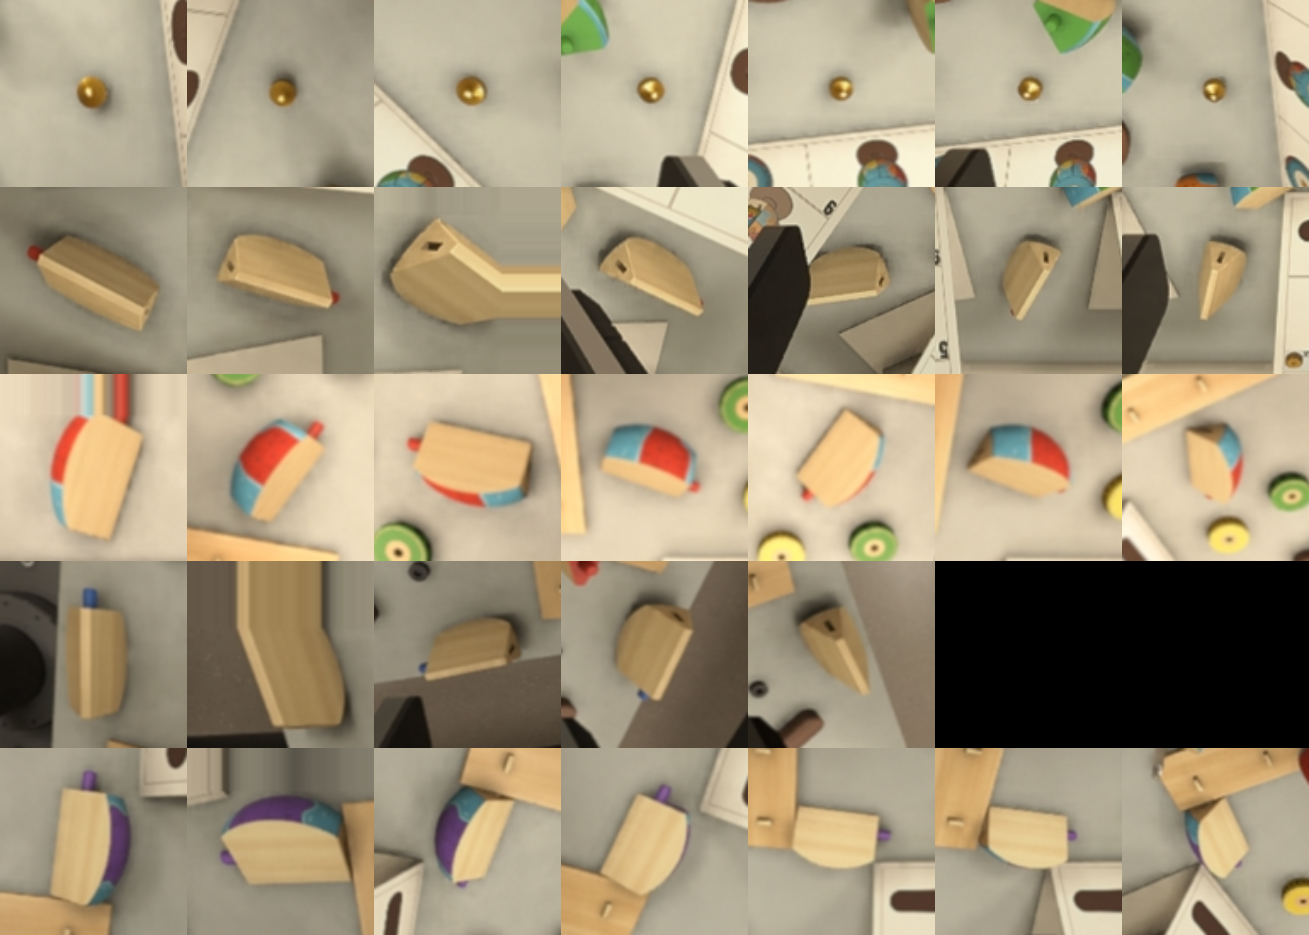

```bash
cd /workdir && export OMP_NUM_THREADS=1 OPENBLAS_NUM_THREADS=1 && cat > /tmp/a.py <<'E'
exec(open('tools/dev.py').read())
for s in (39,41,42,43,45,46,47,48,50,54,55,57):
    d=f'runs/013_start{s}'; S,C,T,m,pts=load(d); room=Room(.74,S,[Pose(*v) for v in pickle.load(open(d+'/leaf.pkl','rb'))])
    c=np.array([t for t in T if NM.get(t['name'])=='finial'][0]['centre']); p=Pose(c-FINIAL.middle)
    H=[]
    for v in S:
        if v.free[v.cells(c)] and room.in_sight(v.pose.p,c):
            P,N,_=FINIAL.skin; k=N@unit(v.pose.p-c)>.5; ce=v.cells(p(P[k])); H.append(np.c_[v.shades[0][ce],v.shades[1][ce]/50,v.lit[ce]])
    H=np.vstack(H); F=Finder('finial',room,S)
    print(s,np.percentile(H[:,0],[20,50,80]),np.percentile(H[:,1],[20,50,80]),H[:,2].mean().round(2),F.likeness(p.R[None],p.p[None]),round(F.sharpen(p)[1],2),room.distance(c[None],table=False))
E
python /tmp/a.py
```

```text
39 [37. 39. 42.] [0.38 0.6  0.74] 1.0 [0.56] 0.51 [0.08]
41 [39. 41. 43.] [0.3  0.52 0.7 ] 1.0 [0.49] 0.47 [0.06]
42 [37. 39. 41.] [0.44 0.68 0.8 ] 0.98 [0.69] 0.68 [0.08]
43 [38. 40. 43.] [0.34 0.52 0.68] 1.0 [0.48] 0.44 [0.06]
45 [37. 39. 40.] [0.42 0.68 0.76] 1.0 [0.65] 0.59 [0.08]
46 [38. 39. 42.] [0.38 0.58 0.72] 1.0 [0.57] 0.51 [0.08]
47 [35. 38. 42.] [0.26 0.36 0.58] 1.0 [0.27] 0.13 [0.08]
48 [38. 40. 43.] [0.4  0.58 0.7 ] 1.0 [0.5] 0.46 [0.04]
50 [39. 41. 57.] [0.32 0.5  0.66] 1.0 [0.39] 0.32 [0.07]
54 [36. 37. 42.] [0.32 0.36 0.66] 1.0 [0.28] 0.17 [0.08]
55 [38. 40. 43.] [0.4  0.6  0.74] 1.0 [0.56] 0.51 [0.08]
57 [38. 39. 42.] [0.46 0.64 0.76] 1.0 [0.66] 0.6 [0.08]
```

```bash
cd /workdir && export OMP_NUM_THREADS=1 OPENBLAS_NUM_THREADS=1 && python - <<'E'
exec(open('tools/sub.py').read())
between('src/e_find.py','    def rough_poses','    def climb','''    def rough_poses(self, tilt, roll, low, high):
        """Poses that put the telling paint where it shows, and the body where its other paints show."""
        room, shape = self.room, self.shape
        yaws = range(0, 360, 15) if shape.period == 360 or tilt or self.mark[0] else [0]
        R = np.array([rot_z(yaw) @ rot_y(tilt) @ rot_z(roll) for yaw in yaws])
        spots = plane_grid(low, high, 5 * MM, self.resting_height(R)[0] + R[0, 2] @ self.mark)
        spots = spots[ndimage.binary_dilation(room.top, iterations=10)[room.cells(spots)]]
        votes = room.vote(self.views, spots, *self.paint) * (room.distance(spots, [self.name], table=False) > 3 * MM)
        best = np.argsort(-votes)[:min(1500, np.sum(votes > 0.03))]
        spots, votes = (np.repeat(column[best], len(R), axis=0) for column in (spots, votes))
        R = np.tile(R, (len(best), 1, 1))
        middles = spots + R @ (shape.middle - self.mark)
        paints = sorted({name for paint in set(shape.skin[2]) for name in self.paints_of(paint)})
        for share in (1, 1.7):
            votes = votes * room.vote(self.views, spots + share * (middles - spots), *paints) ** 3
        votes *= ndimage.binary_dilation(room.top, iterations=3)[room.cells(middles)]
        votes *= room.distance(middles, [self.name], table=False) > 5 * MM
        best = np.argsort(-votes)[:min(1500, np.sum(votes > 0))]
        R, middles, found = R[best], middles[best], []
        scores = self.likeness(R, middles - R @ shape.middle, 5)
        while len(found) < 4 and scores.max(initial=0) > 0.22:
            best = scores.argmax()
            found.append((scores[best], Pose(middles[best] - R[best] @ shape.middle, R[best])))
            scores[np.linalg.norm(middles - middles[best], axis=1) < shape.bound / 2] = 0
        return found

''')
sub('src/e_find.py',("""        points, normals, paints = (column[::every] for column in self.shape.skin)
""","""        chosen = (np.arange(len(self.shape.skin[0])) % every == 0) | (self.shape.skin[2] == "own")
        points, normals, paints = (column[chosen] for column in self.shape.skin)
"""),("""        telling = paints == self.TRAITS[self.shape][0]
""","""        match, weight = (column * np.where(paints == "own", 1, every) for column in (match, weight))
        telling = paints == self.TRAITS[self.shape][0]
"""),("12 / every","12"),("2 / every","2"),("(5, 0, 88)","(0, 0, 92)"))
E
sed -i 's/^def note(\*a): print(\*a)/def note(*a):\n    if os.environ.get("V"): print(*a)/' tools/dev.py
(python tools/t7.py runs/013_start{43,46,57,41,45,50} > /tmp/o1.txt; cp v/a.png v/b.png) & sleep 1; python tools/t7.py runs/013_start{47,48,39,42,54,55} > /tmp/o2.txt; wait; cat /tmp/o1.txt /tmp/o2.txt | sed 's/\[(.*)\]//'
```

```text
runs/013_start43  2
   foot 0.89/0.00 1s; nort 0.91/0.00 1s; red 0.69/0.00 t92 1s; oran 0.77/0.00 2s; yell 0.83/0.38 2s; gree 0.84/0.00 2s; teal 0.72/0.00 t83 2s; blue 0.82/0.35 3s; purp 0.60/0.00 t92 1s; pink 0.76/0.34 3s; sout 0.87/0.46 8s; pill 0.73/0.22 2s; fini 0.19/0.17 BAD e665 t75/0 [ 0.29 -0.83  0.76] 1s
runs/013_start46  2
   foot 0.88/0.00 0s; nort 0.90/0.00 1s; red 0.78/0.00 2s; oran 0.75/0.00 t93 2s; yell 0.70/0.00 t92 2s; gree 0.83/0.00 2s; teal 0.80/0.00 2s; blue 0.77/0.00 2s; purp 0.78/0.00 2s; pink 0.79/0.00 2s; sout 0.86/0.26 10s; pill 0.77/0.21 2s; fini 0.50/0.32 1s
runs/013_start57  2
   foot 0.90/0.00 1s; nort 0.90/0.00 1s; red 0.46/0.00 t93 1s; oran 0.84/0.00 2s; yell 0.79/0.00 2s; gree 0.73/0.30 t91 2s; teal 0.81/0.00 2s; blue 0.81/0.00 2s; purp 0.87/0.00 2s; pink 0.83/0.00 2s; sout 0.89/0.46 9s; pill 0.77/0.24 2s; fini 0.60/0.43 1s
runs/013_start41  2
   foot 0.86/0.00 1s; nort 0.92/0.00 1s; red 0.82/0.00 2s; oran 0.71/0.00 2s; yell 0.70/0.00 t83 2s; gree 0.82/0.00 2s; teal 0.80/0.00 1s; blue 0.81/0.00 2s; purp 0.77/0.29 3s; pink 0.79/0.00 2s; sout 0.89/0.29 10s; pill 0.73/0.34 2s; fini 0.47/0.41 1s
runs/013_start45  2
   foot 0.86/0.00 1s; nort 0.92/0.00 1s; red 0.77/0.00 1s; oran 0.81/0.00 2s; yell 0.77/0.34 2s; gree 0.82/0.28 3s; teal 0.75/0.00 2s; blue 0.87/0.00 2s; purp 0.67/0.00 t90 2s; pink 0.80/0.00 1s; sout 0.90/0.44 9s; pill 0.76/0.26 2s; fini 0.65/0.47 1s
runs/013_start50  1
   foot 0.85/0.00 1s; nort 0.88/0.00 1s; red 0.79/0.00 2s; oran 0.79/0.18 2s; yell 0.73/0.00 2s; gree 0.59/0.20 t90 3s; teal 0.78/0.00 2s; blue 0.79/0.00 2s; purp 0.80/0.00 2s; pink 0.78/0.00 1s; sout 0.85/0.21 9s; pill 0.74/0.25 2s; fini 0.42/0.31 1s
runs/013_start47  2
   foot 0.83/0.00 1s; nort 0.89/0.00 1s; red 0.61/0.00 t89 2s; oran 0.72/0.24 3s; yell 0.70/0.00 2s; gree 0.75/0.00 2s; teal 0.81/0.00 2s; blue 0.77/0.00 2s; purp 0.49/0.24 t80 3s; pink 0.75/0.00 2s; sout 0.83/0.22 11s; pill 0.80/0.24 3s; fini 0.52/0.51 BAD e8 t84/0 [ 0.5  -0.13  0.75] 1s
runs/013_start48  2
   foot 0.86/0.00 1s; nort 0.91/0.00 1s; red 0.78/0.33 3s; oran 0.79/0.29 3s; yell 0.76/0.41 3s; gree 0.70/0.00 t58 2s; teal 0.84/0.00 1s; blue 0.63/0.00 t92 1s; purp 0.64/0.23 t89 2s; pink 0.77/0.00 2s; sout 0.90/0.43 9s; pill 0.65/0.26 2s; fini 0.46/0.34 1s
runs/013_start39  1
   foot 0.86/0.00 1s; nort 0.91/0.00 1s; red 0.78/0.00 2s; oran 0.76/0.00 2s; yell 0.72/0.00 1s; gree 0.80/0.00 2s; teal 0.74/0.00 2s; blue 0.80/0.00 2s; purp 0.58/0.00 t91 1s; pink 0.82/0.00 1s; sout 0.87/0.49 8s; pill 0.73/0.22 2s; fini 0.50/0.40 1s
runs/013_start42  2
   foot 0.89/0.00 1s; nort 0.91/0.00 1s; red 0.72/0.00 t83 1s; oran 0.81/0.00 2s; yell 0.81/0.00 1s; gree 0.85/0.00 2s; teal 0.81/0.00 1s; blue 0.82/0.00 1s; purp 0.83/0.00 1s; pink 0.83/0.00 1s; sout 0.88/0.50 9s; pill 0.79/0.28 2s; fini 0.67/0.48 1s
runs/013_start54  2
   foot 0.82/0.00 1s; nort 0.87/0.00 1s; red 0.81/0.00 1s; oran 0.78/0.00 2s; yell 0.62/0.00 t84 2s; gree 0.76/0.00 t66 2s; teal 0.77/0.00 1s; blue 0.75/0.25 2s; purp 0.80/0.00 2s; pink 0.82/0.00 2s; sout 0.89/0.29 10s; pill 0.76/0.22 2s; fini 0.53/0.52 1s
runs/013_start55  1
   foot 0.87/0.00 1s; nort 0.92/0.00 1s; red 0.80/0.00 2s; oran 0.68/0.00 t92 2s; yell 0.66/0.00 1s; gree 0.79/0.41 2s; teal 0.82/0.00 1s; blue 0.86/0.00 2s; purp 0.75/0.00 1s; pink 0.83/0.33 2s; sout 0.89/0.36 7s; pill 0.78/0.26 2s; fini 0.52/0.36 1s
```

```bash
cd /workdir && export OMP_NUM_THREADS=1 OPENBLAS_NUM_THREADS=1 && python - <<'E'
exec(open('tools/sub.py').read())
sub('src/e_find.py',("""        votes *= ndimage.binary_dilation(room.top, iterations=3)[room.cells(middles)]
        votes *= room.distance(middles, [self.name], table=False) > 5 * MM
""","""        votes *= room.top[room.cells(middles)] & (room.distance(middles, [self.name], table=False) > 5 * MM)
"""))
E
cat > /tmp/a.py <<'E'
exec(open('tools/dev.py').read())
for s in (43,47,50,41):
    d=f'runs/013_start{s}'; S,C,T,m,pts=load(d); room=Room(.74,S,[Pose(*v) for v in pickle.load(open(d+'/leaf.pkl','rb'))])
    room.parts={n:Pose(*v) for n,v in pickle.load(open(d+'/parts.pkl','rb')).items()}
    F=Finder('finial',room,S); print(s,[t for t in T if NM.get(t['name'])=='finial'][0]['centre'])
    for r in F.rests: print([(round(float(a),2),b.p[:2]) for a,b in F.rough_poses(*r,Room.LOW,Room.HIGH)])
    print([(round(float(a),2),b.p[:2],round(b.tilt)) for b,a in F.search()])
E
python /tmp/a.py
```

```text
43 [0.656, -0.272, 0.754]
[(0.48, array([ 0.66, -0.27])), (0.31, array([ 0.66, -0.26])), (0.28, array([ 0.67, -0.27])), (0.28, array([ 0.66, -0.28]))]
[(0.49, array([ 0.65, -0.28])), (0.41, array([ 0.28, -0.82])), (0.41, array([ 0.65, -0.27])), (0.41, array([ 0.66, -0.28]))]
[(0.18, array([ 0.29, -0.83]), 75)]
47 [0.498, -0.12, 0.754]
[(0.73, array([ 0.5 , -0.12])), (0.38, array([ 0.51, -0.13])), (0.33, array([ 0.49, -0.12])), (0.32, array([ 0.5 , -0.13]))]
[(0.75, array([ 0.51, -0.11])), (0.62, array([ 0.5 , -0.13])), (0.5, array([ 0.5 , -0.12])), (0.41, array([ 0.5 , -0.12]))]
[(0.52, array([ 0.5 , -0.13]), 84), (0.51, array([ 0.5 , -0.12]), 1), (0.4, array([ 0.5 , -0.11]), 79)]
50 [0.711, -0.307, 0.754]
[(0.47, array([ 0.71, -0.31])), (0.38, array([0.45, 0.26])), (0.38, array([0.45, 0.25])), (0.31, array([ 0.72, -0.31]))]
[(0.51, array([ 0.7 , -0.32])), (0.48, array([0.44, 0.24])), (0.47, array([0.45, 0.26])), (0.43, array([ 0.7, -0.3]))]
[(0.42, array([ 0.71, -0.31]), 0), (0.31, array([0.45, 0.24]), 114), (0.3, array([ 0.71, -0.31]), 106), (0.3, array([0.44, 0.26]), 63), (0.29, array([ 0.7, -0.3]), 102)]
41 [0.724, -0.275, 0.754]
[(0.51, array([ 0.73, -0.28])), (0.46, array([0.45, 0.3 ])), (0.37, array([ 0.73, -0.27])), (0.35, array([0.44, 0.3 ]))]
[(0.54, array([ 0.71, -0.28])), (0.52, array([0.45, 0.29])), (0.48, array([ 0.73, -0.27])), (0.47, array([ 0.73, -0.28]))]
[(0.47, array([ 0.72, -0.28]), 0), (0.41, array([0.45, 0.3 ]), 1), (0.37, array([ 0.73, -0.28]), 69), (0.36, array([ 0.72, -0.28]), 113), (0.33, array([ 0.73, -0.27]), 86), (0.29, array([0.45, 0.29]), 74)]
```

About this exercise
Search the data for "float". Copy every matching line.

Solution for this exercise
    for r in F.rests: print([(round(float(a),2),b.p[:2]) for a,b in F.rough_poses(*r,Room.LOW,Room.HIGH)])
    print([(round(float(a),2),b.p[:2],round(b.tilt)) for b,a in F.search()])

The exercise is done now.